Franz Kafka Letzte Briefe
      
      An Julie und Hermann Kafka 
      in Prag
      Kierling bei Wien, Sanatorium Dr. Hoffmann, 2. Juni 1924
      
      Liebste Eltern, also die Besuche, von denen Ihr manchmal schreibt. Ich 
      überlege es jeden Tag, denn es ist für mich eine sehr wichtige Sache. So 
      schön wäre es, so lange waren wir schon nicht beisammen, das Prager 
      Beisammensein rechne ich nicht, das war eine Wohnungsstörung, aber 
      friedlich paar Tage beisammenzusein, in einer schönen Gegend, allein, ich 
      erinnere mich gar nicht, wann das eigentlich war, einmal paar Stunden in 
      Franzensbad. Und dann »ein gutes Glas Bier« zusammentrinken, wie Ihr 
      schreibt, woraus ich sehe, dass der Vater vom Heurigen nicht viel hält, 
      worin ich ihm hinsichtlich des Bieres auch zustimme. Übrigens sind wir, 
      wie ich mich jetzt während der Hitzen öfters erinnere, schon einmal 
      regelmässig gemeinsame Biertrinker gewesen, vor vielen Jahren, wenn der 
      Vater auf die Civilschwimmschule mich mitnahm.
      
      Das und vieles andere spricht für den Besuch, aber zu viel spricht 
      dagegen. Nun erstens wird ja wahrscheinlich der Vater wegen der 
      Passschwierigkeiten nicht kommen können. Das nimmt natürlich dem Besuch 
      einen grossen Teil seines Sinnes, vor allem aber wird dadurch die Mutter, 
      von wem immer sie auch sonst begleitet sei, allzusehr auf mich hingeleitet 
      sein, auf mich verwiesen sein und ich bin noch immer nicht sehr schön, gar 
      nicht sehenswert.
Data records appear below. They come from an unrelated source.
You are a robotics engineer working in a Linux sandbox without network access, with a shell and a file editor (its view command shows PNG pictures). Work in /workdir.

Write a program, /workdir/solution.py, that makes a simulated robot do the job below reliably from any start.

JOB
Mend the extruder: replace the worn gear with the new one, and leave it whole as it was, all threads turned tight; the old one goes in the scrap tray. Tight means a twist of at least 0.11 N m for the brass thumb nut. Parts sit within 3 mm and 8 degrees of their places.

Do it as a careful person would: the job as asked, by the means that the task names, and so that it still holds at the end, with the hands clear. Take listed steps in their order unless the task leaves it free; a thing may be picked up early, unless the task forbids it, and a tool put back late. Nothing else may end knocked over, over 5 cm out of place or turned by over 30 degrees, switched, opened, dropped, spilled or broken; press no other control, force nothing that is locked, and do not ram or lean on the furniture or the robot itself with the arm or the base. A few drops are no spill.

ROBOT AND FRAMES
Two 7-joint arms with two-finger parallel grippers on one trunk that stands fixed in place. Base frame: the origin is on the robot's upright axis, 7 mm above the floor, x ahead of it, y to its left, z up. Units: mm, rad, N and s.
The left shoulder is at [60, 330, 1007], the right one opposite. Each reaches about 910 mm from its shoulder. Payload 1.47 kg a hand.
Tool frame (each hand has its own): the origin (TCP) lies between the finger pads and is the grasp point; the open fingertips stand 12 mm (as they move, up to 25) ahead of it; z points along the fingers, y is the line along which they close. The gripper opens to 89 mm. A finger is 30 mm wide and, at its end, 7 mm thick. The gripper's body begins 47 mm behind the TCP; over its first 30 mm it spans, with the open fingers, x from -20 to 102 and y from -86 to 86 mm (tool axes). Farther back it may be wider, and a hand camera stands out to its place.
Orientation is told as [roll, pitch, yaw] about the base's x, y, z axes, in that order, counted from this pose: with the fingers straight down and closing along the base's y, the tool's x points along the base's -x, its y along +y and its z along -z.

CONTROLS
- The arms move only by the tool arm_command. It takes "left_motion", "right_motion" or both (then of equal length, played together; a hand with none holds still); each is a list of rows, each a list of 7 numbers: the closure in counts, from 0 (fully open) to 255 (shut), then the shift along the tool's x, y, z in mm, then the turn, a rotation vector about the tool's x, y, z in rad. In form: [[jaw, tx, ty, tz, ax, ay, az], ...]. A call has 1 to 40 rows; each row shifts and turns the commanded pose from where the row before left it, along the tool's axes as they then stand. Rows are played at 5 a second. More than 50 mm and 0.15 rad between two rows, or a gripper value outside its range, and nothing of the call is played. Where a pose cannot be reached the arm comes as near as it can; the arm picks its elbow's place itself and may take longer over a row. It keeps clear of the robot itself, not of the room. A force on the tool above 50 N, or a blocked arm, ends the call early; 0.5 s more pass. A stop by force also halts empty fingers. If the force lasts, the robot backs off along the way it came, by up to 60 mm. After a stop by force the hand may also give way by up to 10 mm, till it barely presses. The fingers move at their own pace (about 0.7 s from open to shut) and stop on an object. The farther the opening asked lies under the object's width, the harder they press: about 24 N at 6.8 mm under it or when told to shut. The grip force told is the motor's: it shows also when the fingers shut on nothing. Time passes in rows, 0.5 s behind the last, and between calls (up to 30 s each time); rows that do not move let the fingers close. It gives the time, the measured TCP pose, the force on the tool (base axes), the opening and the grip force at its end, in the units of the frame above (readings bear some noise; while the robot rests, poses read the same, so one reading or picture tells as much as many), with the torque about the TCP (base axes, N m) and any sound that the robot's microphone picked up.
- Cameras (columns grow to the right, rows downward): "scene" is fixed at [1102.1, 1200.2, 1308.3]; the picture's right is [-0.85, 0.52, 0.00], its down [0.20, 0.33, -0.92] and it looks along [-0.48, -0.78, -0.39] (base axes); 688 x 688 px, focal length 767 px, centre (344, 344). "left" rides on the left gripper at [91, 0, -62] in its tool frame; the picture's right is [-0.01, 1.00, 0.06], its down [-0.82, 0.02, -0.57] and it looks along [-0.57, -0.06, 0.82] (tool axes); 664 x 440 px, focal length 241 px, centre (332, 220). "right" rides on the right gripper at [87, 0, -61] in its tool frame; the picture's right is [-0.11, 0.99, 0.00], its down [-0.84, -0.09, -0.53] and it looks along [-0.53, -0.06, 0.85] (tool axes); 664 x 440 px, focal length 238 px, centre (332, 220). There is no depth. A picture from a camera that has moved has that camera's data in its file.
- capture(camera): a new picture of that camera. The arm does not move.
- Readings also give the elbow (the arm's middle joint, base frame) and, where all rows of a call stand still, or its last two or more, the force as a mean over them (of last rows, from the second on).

Die Schwierigkeiten der ersten Zeit hier um und in Wien 
      kennt Ihr, sie haben mich etwas heruntergebracht; sie verhinderten ein 
      schnelles Hinuntergehn des Fiebers, das an meiner weitern Schwächung 
      arbeitete; die Überraschung der Kehlkopfsache schwächte in der ersten Zeit 
      mehr, als sachlich ihr zukam – erst jetzt arbeite ich mich mit der in der 
      Ferne völlig unvorstellbaren Hilfe von Dora und Robert (was wäre ich ohne 
      sie!) aus allen diesen Schwächungen hinaus. Störungen gibt es auch jetzt, 
      so z.B. ein noch nicht ganz überwundener Darmkathar aus den letzten Tagen. 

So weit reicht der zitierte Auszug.